Pareto-optimal reinsurance policies in the presence of individual risk constraints

Abstract

The notion of Pareto optimality is commonly employed to formulate decisions that reconcile the conflicting interests of multiple agents with possibly different risk preferences. In the context of a one-period reinsurance market comprising an insurer and a reinsurer, both of which perceive risk via distortion risk measures, also known as dual utilities, this article characterizes the set of Pareto-optimal reinsurance policies analytically and visualizes the insurer–reinsurer trade-off structure geometrically. The search of these policies is tackled by translating it mathematically into a functional minimization problem involving a weighted average of the insurer’s risk and the reinsurer’s risk. The resulting solutions not only cast light on the structure of the Pareto-optimal contracts, but also allow us to portray the resulting insurer–reinsurer Pareto frontier graphically.
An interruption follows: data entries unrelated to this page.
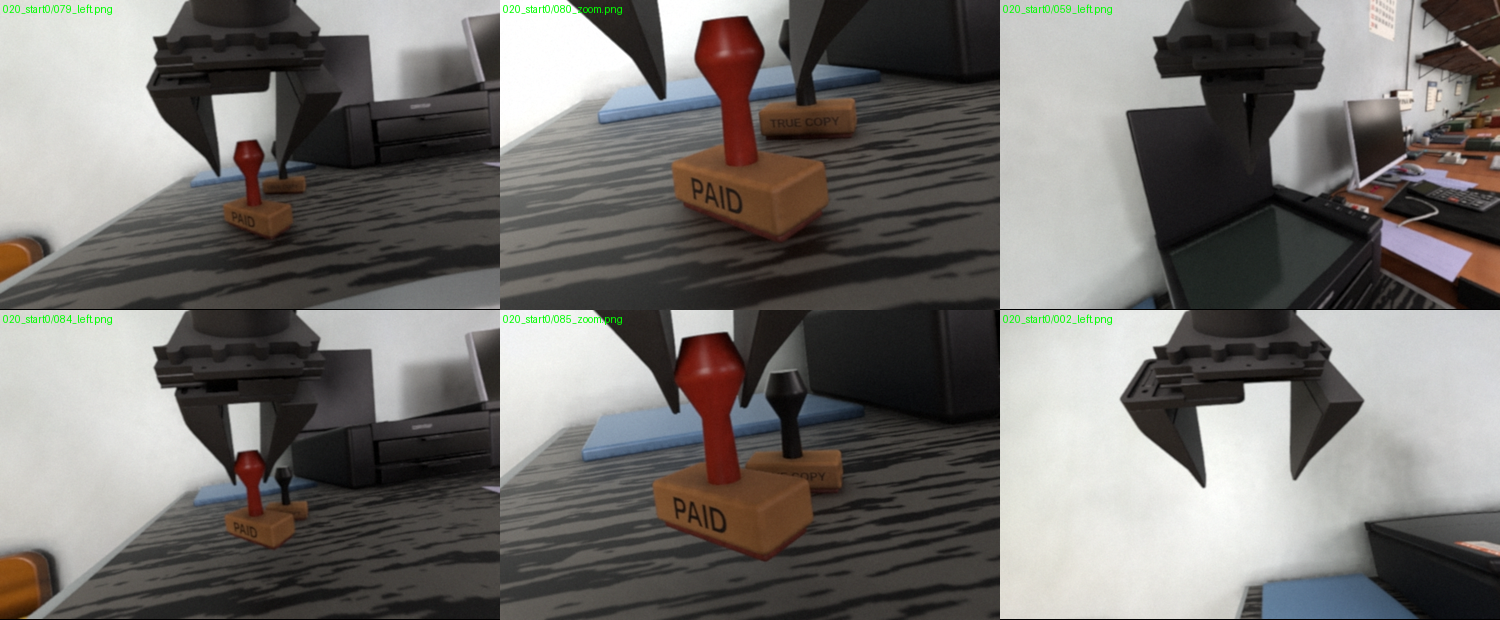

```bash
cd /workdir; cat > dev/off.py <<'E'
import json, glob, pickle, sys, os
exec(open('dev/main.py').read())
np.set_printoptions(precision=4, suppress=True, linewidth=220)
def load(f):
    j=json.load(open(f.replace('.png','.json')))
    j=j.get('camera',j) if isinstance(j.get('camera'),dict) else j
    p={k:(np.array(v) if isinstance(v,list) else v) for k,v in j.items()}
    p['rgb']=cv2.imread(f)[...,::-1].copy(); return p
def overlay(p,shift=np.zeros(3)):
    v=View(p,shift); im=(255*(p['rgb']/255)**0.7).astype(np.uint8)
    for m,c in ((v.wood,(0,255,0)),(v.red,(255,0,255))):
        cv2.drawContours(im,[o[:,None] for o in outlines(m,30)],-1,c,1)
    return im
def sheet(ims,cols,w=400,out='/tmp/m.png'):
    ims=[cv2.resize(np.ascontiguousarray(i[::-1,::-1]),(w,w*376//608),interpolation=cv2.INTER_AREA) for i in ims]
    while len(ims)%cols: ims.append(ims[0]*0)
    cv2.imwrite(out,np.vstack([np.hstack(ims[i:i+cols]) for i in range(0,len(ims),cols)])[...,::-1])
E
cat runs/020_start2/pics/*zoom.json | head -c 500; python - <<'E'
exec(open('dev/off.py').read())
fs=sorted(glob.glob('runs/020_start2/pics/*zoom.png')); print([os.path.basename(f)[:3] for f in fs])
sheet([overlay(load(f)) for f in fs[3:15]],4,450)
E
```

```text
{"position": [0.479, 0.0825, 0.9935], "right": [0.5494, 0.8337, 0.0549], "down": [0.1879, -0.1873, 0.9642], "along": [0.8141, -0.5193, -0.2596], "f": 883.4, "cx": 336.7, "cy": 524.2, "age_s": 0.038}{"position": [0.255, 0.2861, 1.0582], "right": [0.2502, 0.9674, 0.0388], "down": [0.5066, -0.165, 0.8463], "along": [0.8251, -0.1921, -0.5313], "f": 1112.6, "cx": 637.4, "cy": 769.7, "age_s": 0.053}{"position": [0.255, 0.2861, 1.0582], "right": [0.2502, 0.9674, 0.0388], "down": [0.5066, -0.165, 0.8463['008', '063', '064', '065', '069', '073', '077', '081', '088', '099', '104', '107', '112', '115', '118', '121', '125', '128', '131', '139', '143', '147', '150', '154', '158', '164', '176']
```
In addition to providing a pictorial manifestation of the compromise reached between the insurer and reinsurer, an enormous merit of developing the Pareto frontier is the considerable ease with which Pareto-optimal reinsurance policies can be constructed even in the presence of the insurer’s and reinsurer’s individual risk constraints. A strikingly simple graphical search of these constrained policies is performed in the special cases of Value-at-Risk and Tail Value-at-Risk.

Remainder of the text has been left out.